Four weeks into the new job, Wharton’s top priority is to respond to Bell. He says work is already underway: junkets and China Union Pay cards are banished, a clean-out of management responsible for failures and the legal and risk role split into two new executive positions.
“We will take the key findings from Bell and Gotterson, and assess carefully and implement any requirements in full. But we are not standing still. We are moving on uplifts in financial crime practices, risk management practices and culture,” says Wharton, adding technologies including facial recognition is being used to exclude patrons. New state laws will require increased information sharing on exclusions with Crown.
Parallels with Wharton’s job at the Commonwealth Bank are striking. Over four years, he led the design and implementation of the bank’s response to the prudential regulator’s damning inquiry into governance, culture and accountability. Technology simplifications, supply chain and risk manage improvements rebuilt reputation.
Wharton’s own reputation is as a stickler for detail. He says the hardest part of reform is to maintain a burning platform for change, make sure plans are understood by everyone including regulators and a continual learning and adjustment.
The second part of his job is Group transformation. Part of what lured Wharton across were the strong fundamentals of the business and the multi-billion dollar development pipeline.
“We have three hotels today in Sydney … and 32 bars and restaurants, and a great theatre in Sydney Lyric,” says Wharton. “Gaming will always be important but the opportunity is to reposition peoples’ understanding of what the business is.”
Star’s $2.8bn multi-use development at Queen’s Wharf in Brisbane will now open in the second half of 2023 after delays from floods and the Covid-19 pandemic. Wharton now sees momentum from the Olympics win which will lift tourism in Queensland and Sydney.
In Sydney, after years of political wrangling, state planning controls for the Pyrmont Peninsula were finalised last month.
This opens the door for Star to put up a six star hotel over the next five years.
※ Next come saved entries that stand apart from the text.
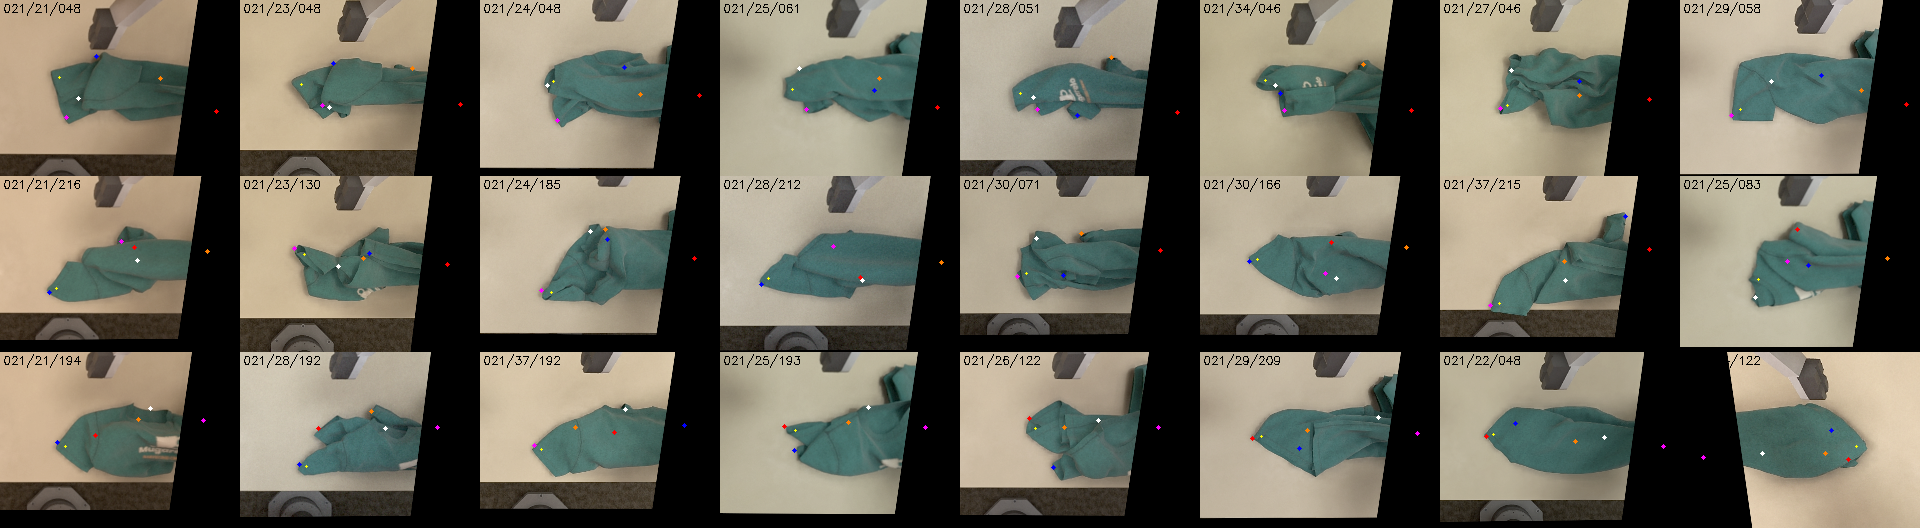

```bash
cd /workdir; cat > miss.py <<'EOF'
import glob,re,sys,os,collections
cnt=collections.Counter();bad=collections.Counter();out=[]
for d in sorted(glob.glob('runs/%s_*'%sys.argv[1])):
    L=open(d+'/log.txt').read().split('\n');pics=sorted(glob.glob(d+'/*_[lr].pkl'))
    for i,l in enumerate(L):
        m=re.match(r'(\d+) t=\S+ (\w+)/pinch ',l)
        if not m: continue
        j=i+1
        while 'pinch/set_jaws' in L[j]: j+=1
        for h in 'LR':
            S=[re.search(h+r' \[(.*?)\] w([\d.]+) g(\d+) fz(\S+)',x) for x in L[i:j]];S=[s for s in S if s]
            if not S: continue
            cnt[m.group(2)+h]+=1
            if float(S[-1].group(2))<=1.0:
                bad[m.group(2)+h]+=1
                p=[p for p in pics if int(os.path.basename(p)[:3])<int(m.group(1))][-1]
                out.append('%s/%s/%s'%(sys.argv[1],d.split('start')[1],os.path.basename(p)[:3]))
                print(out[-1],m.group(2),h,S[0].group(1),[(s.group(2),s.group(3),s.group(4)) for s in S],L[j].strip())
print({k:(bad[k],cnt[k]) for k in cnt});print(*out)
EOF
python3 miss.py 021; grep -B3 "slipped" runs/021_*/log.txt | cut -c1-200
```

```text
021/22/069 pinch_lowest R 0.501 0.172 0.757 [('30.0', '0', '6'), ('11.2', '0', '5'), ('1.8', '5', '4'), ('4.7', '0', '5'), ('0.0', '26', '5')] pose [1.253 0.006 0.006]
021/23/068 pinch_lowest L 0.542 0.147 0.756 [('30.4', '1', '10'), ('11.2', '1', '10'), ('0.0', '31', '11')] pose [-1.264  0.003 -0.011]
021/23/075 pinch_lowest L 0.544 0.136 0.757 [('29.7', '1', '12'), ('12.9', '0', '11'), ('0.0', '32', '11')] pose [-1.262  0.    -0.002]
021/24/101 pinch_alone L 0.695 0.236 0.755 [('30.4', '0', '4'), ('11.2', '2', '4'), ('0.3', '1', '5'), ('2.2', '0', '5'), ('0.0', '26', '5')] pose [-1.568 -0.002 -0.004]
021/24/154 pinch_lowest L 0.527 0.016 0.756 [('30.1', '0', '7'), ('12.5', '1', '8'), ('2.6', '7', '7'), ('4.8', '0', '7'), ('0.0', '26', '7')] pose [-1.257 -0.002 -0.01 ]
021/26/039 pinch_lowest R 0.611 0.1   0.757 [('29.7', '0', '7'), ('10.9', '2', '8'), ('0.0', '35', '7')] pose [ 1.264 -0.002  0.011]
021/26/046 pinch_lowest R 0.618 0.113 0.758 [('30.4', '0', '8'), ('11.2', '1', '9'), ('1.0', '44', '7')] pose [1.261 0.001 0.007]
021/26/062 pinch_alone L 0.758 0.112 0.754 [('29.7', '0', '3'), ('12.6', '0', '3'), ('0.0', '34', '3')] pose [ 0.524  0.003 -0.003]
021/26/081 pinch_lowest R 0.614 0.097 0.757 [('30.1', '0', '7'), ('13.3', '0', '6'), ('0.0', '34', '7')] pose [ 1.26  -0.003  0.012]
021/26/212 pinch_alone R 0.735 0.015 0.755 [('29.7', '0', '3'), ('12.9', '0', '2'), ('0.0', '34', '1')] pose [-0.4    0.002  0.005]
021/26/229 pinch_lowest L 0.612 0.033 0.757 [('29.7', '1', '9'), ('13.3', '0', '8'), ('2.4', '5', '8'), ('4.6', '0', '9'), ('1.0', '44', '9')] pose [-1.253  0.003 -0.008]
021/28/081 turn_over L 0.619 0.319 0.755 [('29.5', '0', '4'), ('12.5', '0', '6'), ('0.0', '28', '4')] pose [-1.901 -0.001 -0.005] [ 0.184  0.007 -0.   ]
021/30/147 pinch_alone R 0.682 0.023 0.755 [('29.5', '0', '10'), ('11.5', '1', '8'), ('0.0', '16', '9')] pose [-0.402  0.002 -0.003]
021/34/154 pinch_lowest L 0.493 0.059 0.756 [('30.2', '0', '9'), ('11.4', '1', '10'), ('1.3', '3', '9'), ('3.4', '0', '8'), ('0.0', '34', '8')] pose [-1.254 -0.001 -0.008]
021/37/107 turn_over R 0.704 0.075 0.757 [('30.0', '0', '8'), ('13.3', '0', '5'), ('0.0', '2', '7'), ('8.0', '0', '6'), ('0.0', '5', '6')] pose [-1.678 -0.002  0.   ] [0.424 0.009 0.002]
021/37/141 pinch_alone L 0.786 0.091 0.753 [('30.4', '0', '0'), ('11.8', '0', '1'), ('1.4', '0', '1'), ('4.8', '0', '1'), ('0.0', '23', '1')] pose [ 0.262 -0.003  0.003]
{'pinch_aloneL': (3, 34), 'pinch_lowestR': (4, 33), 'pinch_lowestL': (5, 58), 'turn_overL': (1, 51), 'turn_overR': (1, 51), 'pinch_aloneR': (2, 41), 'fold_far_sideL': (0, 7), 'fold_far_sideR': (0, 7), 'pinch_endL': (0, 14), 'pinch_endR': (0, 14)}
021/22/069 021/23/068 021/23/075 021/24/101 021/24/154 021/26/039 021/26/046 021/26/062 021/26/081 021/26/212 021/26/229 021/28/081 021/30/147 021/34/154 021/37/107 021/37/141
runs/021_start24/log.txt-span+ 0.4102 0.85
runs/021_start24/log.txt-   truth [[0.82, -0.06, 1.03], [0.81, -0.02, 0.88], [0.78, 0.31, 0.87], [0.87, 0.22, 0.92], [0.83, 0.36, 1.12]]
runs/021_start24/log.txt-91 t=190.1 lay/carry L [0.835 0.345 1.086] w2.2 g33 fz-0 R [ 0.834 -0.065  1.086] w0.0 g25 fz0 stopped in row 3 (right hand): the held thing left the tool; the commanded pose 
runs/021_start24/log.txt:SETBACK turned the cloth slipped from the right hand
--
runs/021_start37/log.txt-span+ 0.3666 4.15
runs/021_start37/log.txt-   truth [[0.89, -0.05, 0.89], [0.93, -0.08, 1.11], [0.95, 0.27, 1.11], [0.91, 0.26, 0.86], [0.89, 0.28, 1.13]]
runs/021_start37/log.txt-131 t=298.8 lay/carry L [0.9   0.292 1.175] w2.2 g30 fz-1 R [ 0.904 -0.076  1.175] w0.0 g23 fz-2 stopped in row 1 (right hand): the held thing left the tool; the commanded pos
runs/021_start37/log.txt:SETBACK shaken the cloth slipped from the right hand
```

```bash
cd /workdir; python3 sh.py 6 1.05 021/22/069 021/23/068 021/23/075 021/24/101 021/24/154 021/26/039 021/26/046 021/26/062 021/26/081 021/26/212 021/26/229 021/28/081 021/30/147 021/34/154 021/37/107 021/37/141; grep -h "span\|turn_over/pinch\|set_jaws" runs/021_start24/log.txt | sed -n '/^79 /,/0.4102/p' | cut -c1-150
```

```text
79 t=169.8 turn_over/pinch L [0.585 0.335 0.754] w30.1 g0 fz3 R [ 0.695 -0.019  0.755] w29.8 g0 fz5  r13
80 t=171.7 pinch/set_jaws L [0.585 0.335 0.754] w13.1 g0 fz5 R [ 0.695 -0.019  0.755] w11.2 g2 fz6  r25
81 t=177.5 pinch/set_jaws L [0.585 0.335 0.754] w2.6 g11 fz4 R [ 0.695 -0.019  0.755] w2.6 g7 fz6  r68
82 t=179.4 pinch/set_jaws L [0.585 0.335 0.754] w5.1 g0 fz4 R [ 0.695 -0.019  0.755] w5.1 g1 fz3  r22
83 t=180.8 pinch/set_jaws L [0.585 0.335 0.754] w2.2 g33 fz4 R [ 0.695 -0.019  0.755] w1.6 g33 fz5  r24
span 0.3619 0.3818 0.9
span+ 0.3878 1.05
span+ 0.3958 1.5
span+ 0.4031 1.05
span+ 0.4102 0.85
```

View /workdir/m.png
And two more theatres alongside The Lyric: one Broadway style to seat 1550 and the second a 1000-seat comedy theatre; and a new rooftop area to top off 30-plus restaurants and bars.
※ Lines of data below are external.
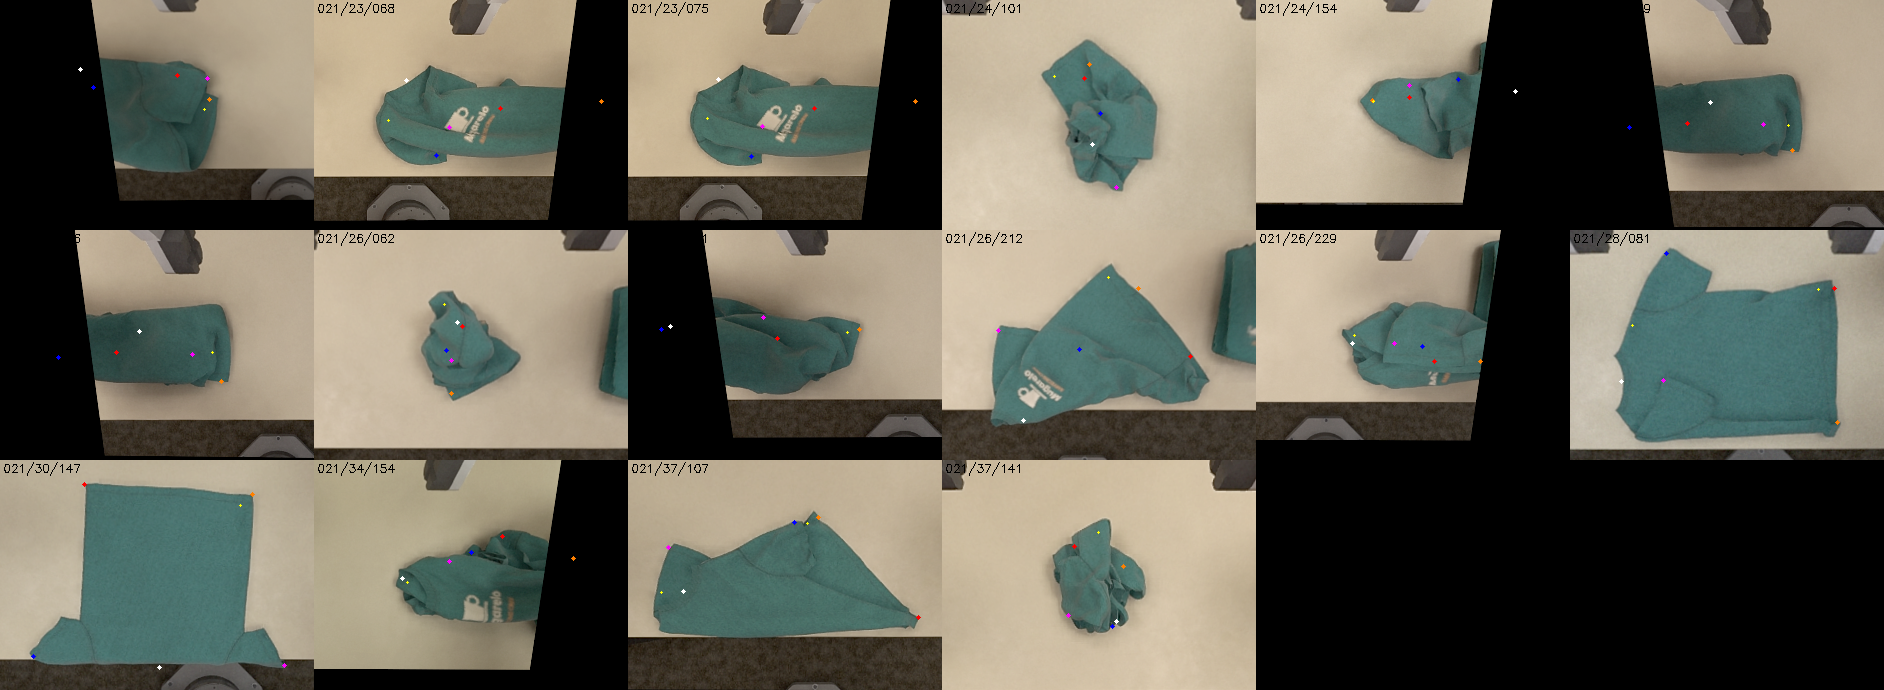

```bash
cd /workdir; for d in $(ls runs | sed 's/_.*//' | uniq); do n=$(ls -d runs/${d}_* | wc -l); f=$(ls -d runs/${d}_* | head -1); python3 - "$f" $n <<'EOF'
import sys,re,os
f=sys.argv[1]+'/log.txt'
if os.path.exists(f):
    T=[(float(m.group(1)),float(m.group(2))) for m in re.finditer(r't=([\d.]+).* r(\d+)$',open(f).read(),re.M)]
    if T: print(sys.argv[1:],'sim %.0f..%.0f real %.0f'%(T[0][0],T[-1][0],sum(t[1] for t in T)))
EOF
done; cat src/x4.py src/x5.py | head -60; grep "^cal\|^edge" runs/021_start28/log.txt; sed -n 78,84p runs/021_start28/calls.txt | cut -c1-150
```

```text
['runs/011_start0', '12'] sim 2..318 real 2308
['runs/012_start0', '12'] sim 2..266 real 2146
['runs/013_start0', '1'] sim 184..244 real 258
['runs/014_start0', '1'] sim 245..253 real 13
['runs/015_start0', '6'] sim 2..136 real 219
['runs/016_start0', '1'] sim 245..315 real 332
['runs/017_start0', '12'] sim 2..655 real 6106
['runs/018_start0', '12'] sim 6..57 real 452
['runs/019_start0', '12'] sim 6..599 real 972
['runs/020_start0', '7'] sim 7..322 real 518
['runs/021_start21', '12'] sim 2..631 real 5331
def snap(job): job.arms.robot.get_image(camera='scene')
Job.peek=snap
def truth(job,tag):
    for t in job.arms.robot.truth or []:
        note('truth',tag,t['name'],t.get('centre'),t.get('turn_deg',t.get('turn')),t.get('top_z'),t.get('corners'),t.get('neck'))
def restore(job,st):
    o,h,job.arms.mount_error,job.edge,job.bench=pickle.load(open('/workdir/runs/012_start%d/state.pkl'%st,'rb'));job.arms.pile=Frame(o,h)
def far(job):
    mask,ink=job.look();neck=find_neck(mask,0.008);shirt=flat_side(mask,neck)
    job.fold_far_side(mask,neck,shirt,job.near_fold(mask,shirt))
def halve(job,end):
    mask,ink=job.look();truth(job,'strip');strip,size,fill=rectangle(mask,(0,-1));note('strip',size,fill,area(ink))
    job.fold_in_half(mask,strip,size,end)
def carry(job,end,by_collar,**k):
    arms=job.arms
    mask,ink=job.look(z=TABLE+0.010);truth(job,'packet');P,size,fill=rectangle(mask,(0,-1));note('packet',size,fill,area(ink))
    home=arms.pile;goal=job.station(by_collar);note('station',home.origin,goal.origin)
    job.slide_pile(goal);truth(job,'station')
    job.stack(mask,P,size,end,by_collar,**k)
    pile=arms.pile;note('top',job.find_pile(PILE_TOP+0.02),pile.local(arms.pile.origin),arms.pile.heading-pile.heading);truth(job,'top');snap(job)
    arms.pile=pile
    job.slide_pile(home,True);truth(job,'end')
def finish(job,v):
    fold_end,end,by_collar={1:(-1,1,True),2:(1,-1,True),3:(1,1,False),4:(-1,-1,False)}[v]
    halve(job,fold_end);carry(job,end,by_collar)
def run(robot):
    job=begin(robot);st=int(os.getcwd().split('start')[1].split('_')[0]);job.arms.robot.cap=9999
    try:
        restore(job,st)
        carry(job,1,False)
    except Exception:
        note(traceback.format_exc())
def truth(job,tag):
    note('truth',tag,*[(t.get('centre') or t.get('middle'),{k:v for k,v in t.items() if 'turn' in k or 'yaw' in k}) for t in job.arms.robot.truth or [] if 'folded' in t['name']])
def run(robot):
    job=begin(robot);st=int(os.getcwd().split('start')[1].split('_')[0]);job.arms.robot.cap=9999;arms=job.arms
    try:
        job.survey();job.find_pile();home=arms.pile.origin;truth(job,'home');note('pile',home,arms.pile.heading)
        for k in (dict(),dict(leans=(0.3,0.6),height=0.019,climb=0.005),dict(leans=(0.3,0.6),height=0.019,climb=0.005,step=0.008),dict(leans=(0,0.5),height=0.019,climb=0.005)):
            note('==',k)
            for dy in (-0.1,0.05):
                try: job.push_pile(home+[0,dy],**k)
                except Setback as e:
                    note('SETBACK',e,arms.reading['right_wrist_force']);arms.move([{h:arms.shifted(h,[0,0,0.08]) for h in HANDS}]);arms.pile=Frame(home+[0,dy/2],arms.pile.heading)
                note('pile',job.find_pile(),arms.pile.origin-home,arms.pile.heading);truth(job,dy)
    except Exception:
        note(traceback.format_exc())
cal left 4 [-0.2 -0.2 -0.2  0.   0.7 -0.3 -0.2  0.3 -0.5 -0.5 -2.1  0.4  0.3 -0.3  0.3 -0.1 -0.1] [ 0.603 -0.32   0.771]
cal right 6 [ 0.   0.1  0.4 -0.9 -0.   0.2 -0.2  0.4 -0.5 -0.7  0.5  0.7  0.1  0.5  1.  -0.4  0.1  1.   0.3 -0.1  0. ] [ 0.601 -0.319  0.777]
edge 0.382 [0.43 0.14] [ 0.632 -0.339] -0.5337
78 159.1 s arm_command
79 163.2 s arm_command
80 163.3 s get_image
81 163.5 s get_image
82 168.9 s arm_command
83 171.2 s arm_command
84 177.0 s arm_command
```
And what of the arrival of Crown Sydney, the six star hotel already operating with clients at tables? “Crown is a great player. It will lift the overall market and importantly for customers it will lift options available in the market,” says Wharton.
Not to be outdone, Star has spent over $250m in upgrades for premium customers.
Wharton says compared to Crown Sydney, The Star offers good access to parking, food inside the gaming space and of course, the slots where huge profits can be made.
The next task is to diversify. Today, gaming makes up 70 to 80 per cent of the revenue for the Sydney property. Around the world, integrated resorts including those in Las Vegas, take only 30 to 40 per cent from gaming.
“Across the group we have 60 cafes and restaurants. Over next five years that could expand to over 130, and 8 hotels could go up to 12, 13 across the group as we step through our developments plans,” says Wharton.
Star’s board renewal brings in a mix of regulatory expertise in this week’s appointments of David Foster and Anne Ward with Michael Issenberg, chairman of Accor Asia Pacific and Tourism Australia joining last month. Cooke, the new chief executive, has a background in hospitality and gaming from Wotif and Tatts and most recently from the highly regulated banking sector in Tyro.
Star Entertainment’s annual results are on Monday.